Conjugal controlled crying
My husband and I had a discussion last night about a few important decisions we have to make. At one point I suggested something, he disagreed and in frustration, I promptly burst into tears. He responded with,
“Darling, you can’t cry every time I disagree with you.”
To which I tearfully replied, “Of course I can, where have you been for the last 10 years?”
In times of marital conflict, I can be uncontrollably emotional. This is a hereditary affliction that has plagued my grandmother, my mother and probably my oldest son, Secundo (he is showing early signs of being a weeper). Its symptoms include a rapid reddening of the nose, difficulty in swallowing and then speaking, quickly followed by tears, a loss of coherence and then dignity (in that order).

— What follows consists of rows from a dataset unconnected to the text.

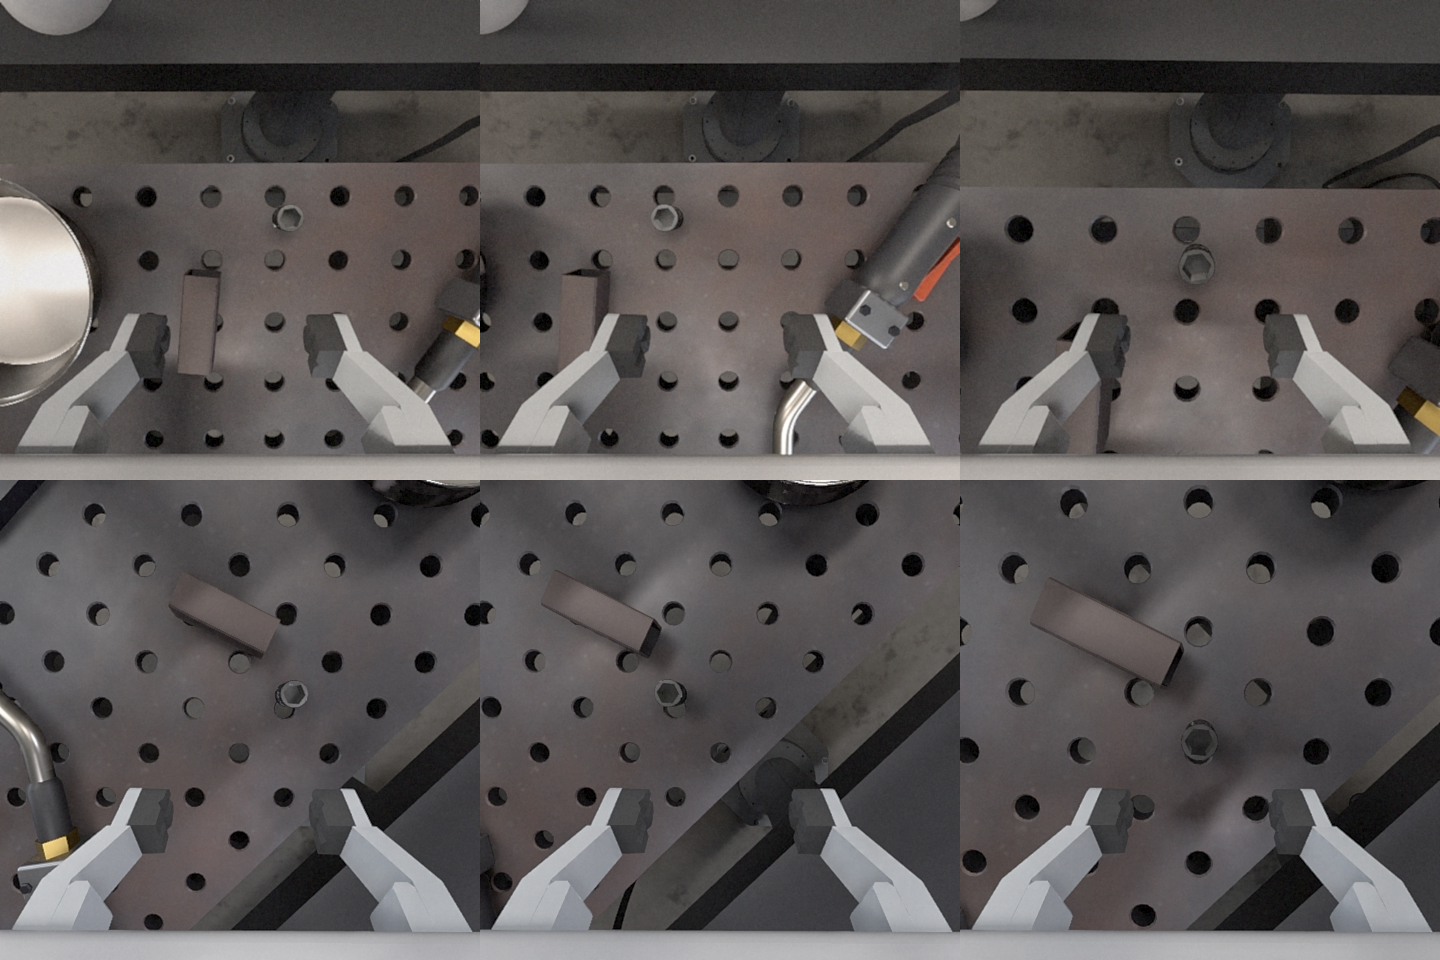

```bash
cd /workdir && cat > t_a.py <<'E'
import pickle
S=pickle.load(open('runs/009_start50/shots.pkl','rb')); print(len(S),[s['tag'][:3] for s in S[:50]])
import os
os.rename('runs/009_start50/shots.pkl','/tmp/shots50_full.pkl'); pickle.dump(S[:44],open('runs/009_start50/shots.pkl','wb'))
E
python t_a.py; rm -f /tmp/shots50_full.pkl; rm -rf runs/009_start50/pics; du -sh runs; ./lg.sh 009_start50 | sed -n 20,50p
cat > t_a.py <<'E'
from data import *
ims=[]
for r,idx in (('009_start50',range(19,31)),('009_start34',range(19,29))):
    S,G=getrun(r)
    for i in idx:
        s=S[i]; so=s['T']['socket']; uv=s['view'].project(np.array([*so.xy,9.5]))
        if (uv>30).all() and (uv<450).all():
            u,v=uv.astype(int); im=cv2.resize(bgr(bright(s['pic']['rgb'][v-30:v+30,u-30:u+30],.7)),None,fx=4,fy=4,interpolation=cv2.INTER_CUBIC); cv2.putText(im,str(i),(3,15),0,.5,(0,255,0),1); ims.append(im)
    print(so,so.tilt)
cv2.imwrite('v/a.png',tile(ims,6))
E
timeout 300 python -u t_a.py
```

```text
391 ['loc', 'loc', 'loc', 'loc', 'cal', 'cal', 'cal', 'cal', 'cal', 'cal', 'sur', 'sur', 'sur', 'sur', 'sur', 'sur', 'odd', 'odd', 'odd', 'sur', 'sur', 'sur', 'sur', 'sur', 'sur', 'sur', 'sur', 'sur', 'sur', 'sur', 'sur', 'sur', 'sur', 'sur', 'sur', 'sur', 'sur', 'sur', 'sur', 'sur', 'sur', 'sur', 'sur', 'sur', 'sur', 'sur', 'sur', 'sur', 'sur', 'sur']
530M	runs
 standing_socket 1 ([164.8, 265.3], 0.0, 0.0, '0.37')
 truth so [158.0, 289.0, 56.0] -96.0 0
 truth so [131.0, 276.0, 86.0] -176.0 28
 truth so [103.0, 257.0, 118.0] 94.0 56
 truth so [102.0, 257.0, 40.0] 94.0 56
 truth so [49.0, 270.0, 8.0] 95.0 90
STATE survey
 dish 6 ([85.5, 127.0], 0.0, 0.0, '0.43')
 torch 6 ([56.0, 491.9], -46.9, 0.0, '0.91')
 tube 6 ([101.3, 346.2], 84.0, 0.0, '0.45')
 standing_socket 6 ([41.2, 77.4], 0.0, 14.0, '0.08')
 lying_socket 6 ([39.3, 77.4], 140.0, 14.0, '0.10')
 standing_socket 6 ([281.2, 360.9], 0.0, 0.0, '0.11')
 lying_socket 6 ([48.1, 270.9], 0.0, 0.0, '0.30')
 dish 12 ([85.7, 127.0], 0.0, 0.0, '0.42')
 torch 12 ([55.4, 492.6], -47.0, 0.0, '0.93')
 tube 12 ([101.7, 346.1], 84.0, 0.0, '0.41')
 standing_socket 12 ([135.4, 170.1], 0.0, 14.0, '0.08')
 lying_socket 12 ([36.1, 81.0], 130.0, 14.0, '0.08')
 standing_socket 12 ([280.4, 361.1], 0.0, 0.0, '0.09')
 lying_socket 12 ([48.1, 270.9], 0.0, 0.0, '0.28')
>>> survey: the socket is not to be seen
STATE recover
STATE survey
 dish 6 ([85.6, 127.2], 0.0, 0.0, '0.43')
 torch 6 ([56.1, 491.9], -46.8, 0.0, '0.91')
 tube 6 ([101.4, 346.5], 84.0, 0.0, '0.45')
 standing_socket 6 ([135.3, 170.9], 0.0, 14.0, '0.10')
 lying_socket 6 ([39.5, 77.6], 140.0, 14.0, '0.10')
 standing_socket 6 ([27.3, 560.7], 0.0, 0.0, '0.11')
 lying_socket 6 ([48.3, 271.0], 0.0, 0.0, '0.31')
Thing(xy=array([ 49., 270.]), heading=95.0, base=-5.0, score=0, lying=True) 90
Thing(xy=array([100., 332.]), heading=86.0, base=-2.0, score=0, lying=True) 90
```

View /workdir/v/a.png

My husband jokes that he has done the conjugal equivalent of controlled crying on me. In the early stages of our marriage, exhausted and confused by my tears and inability to settle myself, he swaddled me tightly (metaphorically speaking, although sometimes I would like to wear a onesie and be wrapped in flannel) and left me in a darkened room. Sitting quietly outside the door, he initially agonised over my enraged crying. Wracked by self-doubt and self-recrimination, he wondered whether Ferber and Ford were in fact sadists. Eventually he became immune to my tears and I learned that I could not get what I wanted by crying. Not even a shush-pat from him.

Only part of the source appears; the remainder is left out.